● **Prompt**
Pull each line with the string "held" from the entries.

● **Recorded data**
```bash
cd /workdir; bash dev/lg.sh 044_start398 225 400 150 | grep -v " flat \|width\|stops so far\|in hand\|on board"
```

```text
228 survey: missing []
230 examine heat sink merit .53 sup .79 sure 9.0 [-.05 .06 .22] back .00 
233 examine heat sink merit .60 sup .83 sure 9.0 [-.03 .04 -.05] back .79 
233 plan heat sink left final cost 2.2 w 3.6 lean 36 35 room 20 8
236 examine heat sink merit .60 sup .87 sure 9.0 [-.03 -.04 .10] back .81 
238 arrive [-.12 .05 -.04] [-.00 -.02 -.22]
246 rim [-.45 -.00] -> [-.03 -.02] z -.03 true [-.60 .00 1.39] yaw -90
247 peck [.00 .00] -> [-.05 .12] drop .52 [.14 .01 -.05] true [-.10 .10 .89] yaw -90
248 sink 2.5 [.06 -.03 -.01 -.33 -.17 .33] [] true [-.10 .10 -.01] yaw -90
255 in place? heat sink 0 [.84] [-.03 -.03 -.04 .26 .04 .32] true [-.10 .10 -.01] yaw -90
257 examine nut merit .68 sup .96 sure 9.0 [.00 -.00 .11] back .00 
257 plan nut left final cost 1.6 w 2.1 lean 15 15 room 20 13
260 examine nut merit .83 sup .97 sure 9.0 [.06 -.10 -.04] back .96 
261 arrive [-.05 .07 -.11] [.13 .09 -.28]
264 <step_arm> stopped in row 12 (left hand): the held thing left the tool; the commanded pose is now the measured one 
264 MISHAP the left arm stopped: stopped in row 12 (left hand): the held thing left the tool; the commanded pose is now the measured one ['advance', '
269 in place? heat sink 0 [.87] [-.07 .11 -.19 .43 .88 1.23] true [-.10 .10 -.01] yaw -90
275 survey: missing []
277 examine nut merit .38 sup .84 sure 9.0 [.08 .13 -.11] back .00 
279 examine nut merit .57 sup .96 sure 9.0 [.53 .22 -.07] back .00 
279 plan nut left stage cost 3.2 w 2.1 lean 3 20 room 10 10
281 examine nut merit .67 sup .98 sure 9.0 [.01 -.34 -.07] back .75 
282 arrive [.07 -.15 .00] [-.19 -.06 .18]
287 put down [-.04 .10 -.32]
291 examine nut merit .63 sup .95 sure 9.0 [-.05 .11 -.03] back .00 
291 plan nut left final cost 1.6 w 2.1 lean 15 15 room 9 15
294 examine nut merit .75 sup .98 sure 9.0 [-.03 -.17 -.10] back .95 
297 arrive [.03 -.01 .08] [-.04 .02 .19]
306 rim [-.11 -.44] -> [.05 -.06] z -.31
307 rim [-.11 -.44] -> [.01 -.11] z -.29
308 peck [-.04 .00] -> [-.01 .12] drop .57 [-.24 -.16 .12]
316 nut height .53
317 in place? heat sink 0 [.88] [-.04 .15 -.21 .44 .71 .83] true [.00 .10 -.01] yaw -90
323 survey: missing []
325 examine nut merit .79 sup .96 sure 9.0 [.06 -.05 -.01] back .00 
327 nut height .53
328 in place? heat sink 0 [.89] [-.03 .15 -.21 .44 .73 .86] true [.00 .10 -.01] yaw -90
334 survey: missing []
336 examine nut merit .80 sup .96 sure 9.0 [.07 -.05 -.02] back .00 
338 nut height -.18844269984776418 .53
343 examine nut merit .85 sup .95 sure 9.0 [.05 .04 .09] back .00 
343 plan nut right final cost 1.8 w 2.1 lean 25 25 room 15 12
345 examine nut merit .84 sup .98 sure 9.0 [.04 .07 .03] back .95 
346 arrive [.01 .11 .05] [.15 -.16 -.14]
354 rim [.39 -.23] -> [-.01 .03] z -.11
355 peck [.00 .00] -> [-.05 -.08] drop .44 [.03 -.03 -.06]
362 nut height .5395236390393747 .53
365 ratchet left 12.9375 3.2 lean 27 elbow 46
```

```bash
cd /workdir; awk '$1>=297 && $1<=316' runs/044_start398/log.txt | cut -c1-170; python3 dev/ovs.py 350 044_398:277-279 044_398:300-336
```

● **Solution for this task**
264 <step_arm> stopped in row 12 (left hand): the held thing left the tool; the commanded pose is now the measured one 
264 MISHAP the left arm stopped: stopped in row 12 (left hand): the held thing left the tool; the commanded pose is now the measured one ['advance', '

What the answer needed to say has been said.